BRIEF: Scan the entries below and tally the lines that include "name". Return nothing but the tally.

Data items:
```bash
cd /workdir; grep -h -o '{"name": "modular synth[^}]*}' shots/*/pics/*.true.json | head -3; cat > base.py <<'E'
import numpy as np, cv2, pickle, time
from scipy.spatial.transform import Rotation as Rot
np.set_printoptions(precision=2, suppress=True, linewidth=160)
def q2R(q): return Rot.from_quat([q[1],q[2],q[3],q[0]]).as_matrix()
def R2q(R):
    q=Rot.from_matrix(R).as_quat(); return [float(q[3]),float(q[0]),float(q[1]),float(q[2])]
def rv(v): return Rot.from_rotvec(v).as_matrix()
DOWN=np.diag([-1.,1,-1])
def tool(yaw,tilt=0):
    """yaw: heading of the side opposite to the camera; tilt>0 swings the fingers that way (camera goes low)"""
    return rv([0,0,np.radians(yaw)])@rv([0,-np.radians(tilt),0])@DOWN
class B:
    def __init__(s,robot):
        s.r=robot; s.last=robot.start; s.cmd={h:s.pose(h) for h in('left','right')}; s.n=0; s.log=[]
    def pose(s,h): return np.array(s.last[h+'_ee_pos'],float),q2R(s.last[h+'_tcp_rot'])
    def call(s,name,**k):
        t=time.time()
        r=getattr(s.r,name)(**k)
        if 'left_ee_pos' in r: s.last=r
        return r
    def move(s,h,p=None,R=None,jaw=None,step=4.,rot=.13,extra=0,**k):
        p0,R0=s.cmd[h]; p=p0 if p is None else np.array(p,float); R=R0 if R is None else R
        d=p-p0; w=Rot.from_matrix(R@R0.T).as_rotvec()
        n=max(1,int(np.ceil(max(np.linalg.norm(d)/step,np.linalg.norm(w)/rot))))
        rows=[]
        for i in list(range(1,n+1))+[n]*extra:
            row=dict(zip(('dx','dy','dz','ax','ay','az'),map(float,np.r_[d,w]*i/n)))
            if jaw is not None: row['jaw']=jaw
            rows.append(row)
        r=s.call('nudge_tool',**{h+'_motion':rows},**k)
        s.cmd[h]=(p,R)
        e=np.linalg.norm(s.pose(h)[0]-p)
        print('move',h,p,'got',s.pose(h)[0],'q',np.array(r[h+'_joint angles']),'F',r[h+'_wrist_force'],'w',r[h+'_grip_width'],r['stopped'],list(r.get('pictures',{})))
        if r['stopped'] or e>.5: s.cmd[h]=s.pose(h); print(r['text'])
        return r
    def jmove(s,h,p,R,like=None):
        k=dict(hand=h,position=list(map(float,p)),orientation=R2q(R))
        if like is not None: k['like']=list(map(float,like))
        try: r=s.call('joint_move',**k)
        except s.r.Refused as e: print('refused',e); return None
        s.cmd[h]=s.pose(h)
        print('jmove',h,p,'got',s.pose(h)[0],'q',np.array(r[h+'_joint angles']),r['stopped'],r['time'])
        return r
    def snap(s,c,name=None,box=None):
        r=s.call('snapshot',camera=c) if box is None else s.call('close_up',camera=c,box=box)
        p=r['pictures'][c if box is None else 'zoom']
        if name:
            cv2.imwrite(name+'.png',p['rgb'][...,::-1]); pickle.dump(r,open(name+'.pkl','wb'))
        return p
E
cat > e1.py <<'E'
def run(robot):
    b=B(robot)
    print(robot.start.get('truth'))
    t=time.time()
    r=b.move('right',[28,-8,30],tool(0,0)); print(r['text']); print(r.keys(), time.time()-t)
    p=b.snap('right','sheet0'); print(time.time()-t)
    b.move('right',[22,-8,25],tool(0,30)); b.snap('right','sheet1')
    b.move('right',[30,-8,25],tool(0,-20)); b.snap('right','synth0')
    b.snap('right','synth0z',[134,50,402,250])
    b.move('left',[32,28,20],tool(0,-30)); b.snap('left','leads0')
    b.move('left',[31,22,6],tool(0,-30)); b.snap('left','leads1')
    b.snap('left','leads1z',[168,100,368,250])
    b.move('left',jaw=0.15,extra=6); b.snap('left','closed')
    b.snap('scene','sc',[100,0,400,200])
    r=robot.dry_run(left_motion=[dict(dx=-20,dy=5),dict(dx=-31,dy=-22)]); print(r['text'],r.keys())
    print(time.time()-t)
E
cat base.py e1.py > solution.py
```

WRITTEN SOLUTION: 6